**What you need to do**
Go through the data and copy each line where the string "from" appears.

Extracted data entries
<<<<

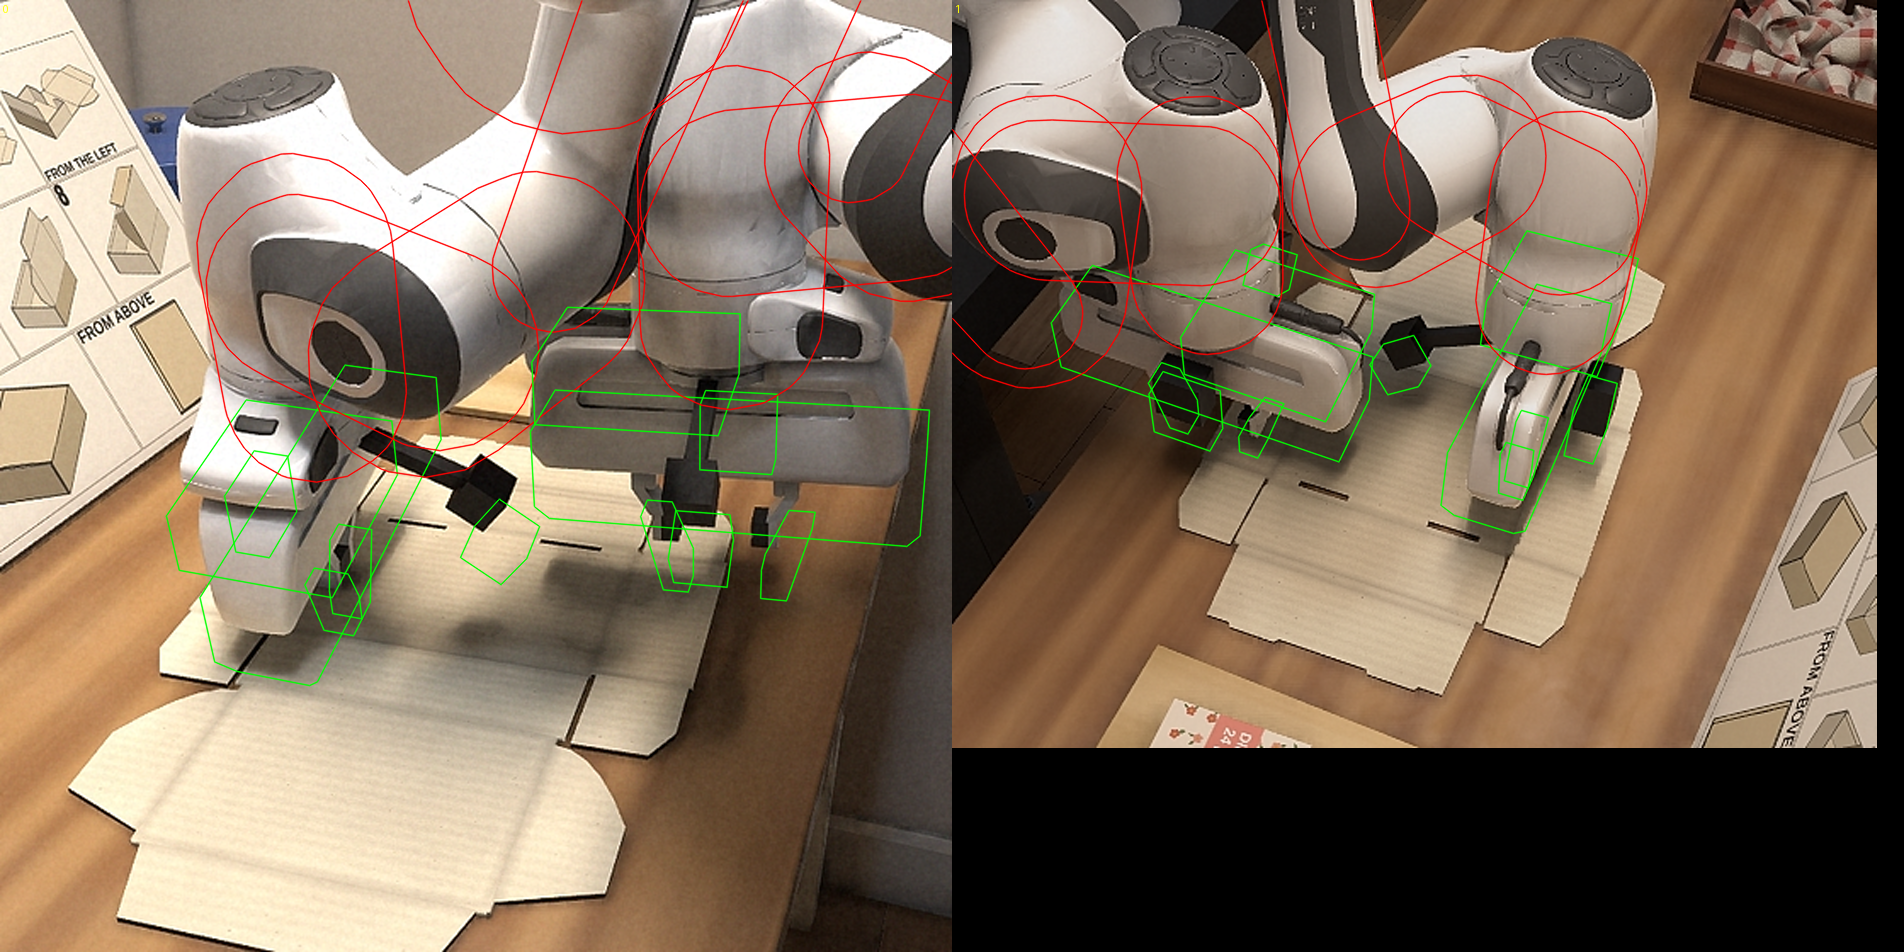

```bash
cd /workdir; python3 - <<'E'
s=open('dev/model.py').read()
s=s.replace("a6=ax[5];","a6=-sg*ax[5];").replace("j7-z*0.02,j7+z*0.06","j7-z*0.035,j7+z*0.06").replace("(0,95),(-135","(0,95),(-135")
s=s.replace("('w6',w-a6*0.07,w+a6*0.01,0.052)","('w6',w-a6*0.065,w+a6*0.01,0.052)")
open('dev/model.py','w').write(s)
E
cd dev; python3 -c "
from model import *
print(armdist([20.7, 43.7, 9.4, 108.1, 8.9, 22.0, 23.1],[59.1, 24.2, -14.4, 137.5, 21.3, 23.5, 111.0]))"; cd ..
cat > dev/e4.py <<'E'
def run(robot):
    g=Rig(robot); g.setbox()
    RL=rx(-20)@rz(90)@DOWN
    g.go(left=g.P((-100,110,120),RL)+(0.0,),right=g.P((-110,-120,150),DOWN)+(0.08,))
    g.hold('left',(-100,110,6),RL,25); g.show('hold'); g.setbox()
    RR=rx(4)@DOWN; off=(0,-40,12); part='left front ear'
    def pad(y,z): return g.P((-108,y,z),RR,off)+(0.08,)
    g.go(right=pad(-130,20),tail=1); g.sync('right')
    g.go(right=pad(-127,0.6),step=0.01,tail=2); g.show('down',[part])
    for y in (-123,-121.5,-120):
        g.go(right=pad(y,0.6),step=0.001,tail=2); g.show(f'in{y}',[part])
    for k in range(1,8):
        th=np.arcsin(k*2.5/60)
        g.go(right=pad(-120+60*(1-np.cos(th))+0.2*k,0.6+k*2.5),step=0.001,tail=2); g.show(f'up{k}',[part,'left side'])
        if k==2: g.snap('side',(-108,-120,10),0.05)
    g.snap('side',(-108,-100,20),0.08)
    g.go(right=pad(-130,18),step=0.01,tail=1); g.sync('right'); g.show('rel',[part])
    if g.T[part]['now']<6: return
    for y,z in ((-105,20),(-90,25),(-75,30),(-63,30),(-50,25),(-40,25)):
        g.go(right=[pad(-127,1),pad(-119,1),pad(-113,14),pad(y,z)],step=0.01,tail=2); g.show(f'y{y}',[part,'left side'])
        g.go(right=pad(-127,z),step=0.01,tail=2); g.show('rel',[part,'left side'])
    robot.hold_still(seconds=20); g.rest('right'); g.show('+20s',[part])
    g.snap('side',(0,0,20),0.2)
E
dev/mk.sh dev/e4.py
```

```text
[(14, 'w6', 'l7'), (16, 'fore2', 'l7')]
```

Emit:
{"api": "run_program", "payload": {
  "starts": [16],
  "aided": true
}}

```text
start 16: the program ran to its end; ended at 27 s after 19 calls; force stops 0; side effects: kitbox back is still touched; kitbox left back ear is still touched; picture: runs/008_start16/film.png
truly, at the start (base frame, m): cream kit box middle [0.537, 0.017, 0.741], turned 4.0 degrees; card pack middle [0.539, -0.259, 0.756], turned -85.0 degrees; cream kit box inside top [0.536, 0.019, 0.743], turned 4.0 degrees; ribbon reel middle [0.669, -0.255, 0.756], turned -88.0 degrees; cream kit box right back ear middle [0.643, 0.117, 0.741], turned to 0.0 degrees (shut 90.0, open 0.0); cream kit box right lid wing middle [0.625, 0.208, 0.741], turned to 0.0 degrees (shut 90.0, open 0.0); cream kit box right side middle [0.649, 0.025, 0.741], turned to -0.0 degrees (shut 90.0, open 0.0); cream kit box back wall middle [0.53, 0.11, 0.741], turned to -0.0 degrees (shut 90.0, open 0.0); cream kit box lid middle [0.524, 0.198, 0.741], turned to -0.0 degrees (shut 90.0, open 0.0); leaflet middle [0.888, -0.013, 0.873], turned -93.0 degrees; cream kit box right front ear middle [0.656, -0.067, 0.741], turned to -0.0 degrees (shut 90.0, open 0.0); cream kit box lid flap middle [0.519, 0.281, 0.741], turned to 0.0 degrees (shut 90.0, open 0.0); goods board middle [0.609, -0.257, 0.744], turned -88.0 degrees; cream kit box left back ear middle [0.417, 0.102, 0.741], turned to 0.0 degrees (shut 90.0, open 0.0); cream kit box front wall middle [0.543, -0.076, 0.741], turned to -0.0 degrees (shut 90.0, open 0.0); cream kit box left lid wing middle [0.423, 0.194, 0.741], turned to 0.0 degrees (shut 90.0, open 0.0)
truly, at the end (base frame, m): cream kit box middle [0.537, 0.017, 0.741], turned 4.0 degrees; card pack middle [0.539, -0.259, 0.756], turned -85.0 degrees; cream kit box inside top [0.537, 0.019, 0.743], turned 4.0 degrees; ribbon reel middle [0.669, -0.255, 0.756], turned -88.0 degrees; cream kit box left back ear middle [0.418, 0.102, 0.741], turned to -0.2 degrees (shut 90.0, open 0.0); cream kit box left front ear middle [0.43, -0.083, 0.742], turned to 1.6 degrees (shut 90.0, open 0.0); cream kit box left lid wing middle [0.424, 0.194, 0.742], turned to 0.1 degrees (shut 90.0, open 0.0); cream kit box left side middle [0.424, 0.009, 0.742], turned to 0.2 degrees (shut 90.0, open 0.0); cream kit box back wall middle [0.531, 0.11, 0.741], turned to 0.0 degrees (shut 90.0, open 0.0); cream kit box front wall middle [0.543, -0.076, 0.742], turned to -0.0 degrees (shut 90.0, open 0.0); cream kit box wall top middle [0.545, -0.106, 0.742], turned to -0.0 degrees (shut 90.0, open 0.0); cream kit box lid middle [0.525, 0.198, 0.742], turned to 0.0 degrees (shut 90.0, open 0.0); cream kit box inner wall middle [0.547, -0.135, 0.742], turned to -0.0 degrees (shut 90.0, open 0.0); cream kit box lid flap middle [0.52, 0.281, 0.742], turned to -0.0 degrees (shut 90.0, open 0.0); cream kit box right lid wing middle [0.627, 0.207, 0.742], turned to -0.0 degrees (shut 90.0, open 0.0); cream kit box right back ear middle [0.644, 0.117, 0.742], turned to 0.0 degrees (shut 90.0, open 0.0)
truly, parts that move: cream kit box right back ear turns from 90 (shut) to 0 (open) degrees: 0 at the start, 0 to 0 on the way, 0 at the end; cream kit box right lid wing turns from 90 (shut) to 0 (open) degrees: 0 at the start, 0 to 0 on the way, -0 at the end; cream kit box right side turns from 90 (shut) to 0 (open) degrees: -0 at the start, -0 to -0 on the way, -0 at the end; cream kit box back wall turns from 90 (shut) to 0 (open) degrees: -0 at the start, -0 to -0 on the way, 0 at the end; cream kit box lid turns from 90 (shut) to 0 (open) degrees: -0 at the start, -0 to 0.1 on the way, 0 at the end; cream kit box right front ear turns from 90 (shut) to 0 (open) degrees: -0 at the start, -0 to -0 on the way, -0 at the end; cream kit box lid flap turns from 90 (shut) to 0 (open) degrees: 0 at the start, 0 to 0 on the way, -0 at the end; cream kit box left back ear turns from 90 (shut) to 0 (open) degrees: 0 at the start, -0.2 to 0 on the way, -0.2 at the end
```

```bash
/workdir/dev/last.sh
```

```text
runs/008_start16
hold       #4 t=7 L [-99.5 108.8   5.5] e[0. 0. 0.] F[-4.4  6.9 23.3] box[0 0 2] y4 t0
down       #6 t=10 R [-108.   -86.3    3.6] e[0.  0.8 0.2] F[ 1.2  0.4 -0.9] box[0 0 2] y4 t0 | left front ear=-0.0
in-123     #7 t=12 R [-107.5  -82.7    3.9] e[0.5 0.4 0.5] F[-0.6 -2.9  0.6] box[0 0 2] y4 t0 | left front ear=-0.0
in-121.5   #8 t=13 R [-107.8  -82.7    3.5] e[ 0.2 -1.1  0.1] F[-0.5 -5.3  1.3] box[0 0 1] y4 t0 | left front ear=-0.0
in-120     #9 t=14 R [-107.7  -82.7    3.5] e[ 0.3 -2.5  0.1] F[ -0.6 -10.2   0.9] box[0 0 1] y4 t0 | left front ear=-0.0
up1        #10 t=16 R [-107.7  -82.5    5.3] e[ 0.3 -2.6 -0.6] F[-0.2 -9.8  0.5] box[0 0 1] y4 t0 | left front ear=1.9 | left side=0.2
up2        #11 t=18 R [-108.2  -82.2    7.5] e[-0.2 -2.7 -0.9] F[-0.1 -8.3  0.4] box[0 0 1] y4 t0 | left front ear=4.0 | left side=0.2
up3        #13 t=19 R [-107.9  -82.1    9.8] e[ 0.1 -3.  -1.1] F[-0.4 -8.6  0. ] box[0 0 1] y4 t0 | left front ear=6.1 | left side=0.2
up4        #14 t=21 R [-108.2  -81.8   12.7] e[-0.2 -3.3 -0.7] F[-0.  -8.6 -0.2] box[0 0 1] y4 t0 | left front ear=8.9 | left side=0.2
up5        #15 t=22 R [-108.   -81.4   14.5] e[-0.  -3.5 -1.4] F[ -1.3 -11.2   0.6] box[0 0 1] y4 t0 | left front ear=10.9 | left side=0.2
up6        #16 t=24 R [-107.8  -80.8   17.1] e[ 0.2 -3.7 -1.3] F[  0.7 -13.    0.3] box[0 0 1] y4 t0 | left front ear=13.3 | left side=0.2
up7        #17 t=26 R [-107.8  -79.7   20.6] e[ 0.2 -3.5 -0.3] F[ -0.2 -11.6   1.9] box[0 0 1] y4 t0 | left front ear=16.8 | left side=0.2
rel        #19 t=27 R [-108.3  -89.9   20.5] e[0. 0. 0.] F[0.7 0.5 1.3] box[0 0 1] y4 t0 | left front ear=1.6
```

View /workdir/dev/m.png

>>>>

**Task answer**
from model import *
truly, parts that move: cream kit box right back ear turns from 90 (shut) to 0 (open) degrees: 0 at the start, 0 to 0 on the way, 0 at the end; cream kit box right lid wing turns from 90 (shut) to 0 (open) degrees: 0 at the start, 0 to 0 on the way, -0 at the end; cream kit box right side turns from 90 (shut) to 0 (open) degrees: -0 at the start, -0 to -0 on the way, -0 at the end; cream kit box back wall turns from 90 (shut) to 0 (open) degrees: -0 at the start, -0 to -0 on the way, 0 at the end; cream kit box lid turns from 90 (shut) to 0 (open) degrees: -0 at the start, -0 to 0.1 on the way, 0 at the end; cream kit box right front ear turns from 90 (shut) to 0 (open) degrees: -0 at the start, -0 to -0 on the way, -0 at the end; cream kit box lid flap turns from 90 (shut) to 0 (open) degrees: 0 at the start, 0 to 0 on the way, -0 at the end; cream kit box left back ear turns from 90 (shut) to 0 (open) degrees: 0 at the start, -0.2 to 0 on the way, -0.2 at the end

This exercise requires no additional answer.